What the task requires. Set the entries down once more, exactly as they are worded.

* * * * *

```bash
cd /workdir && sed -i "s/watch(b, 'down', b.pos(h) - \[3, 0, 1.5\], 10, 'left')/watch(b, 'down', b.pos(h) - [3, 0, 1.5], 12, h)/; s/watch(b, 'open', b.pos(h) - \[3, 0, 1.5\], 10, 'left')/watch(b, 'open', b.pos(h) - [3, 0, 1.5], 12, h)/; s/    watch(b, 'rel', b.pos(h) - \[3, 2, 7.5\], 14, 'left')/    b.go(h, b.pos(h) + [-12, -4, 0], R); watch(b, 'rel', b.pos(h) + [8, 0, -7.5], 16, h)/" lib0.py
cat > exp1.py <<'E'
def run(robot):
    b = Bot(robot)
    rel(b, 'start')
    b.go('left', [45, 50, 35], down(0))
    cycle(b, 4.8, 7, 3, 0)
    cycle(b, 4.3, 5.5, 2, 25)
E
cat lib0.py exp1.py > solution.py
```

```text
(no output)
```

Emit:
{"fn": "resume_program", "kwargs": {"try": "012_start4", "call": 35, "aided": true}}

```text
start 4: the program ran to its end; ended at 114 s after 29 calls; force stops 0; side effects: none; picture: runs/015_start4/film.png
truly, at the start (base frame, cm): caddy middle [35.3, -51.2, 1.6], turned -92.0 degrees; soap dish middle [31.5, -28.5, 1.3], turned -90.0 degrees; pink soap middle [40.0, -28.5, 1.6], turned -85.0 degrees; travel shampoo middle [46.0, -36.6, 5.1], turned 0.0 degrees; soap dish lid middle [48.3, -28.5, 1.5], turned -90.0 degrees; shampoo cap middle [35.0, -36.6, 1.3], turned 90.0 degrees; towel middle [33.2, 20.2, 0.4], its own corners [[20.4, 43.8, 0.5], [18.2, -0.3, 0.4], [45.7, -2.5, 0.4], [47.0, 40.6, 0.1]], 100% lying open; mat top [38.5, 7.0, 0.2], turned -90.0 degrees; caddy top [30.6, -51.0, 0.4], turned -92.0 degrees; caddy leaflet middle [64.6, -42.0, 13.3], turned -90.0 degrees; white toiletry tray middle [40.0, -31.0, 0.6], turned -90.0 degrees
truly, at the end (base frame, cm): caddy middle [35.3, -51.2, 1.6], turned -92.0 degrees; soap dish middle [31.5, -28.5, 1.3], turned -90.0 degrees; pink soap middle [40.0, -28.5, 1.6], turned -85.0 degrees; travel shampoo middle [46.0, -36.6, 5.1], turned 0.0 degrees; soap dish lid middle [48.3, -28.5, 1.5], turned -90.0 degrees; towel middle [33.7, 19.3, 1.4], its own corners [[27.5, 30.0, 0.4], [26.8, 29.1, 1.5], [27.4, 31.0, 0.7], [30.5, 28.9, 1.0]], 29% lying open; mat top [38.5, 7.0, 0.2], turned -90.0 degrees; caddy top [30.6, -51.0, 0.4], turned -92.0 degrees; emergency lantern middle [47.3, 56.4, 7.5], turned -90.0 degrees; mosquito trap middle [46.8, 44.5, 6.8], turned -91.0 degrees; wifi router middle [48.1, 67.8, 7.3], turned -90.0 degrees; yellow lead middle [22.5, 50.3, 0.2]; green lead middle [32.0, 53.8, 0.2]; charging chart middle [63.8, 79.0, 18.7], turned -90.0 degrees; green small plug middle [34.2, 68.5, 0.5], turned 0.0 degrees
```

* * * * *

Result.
```bash
cd /workdir && sed -i "s/watch(b, 'down', b.pos(h) - \[3, 0, 1.5\], 10, 'left')/watch(b, 'down', b.pos(h) - [3, 0, 1.5], 12, h)/; s/watch(b, 'open', b.pos(h) - \[3, 0, 1.5\], 10, 'left')/watch(b, 'open', b.pos(h) - [3, 0, 1.5], 12, h)/; s/    watch(b, 'rel', b.pos(h) - \[3, 2, 7.5\], 14, 'left')/    b.go(h, b.pos(h) + [-12, -4, 0], R); watch(b, 'rel', b.pos(h) + [8, 0, -7.5], 16, h)/" lib0.py
cat > exp1.py <<'E'
def run(robot):
    b = Bot(robot)
    rel(b, 'start')
    b.go('left', [45, 50, 35], down(0))
    cycle(b, 4.8, 7, 3, 0)
    cycle(b, 4.3, 5.5, 2, 25)
E
cat lib0.py exp1.py > solution.py
```

```text
(no output)
```

Emit:
{"fn": "resume_program", "kwargs": {"try": "012_start4", "call": 35, "aided": true}}

```text
start 4: the program ran to its end; ended at 114 s after 29 calls; force stops 0; side effects: none; picture: runs/015_start4/film.png
truly, at the start (base frame, cm): caddy middle [35.3, -51.2, 1.6], turned -92.0 degrees; soap dish middle [31.5, -28.5, 1.3], turned -90.0 degrees; pink soap middle [40.0, -28.5, 1.6], turned -85.0 degrees; travel shampoo middle [46.0, -36.6, 5.1], turned 0.0 degrees; soap dish lid middle [48.3, -28.5, 1.5], turned -90.0 degrees; shampoo cap middle [35.0, -36.6, 1.3], turned 90.0 degrees; towel middle [33.2, 20.2, 0.4], its own corners [[20.4, 43.8, 0.5], [18.2, -0.3, 0.4], [45.7, -2.5, 0.4], [47.0, 40.6, 0.1]], 100% lying open; mat top [38.5, 7.0, 0.2], turned -90.0 degrees; caddy top [30.6, -51.0, 0.4], turned -92.0 degrees; caddy leaflet middle [64.6, -42.0, 13.3], turned -90.0 degrees; white toiletry tray middle [40.0, -31.0, 0.6], turned -90.0 degrees
truly, at the end (base frame, cm): caddy middle [35.3, -51.2, 1.6], turned -92.0 degrees; soap dish middle [31.5, -28.5, 1.3], turned -90.0 degrees; pink soap middle [40.0, -28.5, 1.6], turned -85.0 degrees; travel shampoo middle [46.0, -36.6, 5.1], turned 0.0 degrees; soap dish lid middle [48.3, -28.5, 1.5], turned -90.0 degrees; towel middle [33.7, 19.3, 1.4], its own corners [[27.5, 30.0, 0.4], [26.8, 29.1, 1.5], [27.4, 31.0, 0.7], [30.5, 28.9, 1.0]], 29% lying open; mat top [38.5, 7.0, 0.2], turned -90.0 degrees; caddy top [30.6, -51.0, 0.4], turned -92.0 degrees; emergency lantern middle [47.3, 56.4, 7.5], turned -90.0 degrees; mosquito trap middle [46.8, 44.5, 6.8], turned -91.0 degrees; wifi router middle [48.1, 67.8, 7.3], turned -90.0 degrees; yellow lead middle [22.5, 50.3, 0.2]; green lead middle [32.0, 53.8, 0.2]; charging chart middle [63.8, 79.0, 18.7], turned -90.0 degrees; green small plug middle [34.2, 68.5, 0.5], turned 0.0 degrees
```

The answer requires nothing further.